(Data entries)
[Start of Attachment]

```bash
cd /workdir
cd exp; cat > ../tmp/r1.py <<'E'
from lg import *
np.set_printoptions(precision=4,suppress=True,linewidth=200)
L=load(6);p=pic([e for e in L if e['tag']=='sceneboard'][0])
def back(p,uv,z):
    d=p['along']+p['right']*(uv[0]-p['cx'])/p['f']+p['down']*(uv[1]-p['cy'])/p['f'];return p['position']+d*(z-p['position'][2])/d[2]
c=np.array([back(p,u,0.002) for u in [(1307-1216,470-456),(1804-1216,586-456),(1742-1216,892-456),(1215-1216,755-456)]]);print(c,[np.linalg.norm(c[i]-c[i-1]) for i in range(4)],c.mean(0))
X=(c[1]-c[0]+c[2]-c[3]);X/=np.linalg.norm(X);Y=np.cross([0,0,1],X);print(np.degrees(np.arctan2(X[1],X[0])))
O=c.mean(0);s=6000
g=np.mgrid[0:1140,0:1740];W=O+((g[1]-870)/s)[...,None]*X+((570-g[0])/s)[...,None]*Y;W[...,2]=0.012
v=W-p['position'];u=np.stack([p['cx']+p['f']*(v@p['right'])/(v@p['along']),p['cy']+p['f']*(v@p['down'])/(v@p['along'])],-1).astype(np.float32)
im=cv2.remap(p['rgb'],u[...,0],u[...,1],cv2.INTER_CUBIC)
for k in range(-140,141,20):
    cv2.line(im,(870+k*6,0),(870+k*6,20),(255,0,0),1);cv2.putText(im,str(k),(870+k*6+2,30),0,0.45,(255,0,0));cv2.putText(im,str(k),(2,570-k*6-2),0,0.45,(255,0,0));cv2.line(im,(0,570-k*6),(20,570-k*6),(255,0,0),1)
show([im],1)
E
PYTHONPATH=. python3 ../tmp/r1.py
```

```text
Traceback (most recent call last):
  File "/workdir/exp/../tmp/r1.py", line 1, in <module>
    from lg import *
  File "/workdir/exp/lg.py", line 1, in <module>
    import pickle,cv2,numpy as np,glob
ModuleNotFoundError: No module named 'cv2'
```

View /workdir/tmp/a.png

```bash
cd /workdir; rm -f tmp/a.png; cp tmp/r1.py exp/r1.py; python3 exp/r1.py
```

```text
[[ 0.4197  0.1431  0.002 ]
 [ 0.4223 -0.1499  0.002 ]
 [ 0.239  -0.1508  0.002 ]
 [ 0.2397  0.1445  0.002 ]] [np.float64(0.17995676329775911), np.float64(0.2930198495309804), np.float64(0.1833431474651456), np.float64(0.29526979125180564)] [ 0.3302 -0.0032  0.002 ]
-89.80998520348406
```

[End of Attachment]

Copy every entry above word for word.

```bash
cd /workdir
cd exp; cat > ../tmp/r1.py <<'E'
from lg import *
np.set_printoptions(precision=4,suppress=True,linewidth=200)
L=load(6);p=pic([e for e in L if e['tag']=='sceneboard'][0])
def back(p,uv,z):
    d=p['along']+p['right']*(uv[0]-p['cx'])/p['f']+p['down']*(uv[1]-p['cy'])/p['f'];return p['position']+d*(z-p['position'][2])/d[2]
c=np.array([back(p,u,0.002) for u in [(1307-1216,470-456),(1804-1216,586-456),(1742-1216,892-456),(1215-1216,755-456)]]);print(c,[np.linalg.norm(c[i]-c[i-1]) for i in range(4)],c.mean(0))
X=(c[1]-c[0]+c[2]-c[3]);X/=np.linalg.norm(X);Y=np.cross([0,0,1],X);print(np.degrees(np.arctan2(X[1],X[0])))
O=c.mean(0);s=6000
g=np.mgrid[0:1140,0:1740];W=O+((g[1]-870)/s)[...,None]*X+((570-g[0])/s)[...,None]*Y;W[...,2]=0.012
v=W-p['position'];u=np.stack([p['cx']+p['f']*(v@p['right'])/(v@p['along']),p['cy']+p['f']*(v@p['down'])/(v@p['along'])],-1).astype(np.float32)
im=cv2.remap(p['rgb'],u[...,0],u[...,1],cv2.INTER_CUBIC)
for k in range(-140,141,20):
    cv2.line(im,(870+k*6,0),(870+k*6,20),(255,0,0),1);cv2.putText(im,str(k),(870+k*6+2,30),0,0.45,(255,0,0));cv2.putText(im,str(k),(2,570-k*6-2),0,0.45,(255,0,0));cv2.line(im,(0,570-k*6),(20,570-k*6),(255,0,0),1)
show([im],1)
E
PYTHONPATH=. python3 ../tmp/r1.py
```

```text
Traceback (most recent call last):
  File "/workdir/exp/../tmp/r1.py", line 1, in <module>
    from lg import *
  File "/workdir/exp/lg.py", line 1, in <module>
    import pickle,cv2,numpy as np,glob
ModuleNotFoundError: No module named 'cv2'
```

View /workdir/tmp/a.png

```bash
cd /workdir; rm -f tmp/a.png; cp tmp/r1.py exp/r1.py; python3 exp/r1.py
```

```text
[[ 0.4197  0.1431  0.002 ]
 [ 0.4223 -0.1499  0.002 ]
 [ 0.239  -0.1508  0.002 ]
 [ 0.2397  0.1445  0.002 ]] [np.float64(0.17995676329775911), np.float64(0.2930198495309804), np.float64(0.1833431474651456), np.float64(0.29526979125180564)] [ 0.3302 -0.0032  0.002 ]
-89.80998520348406
```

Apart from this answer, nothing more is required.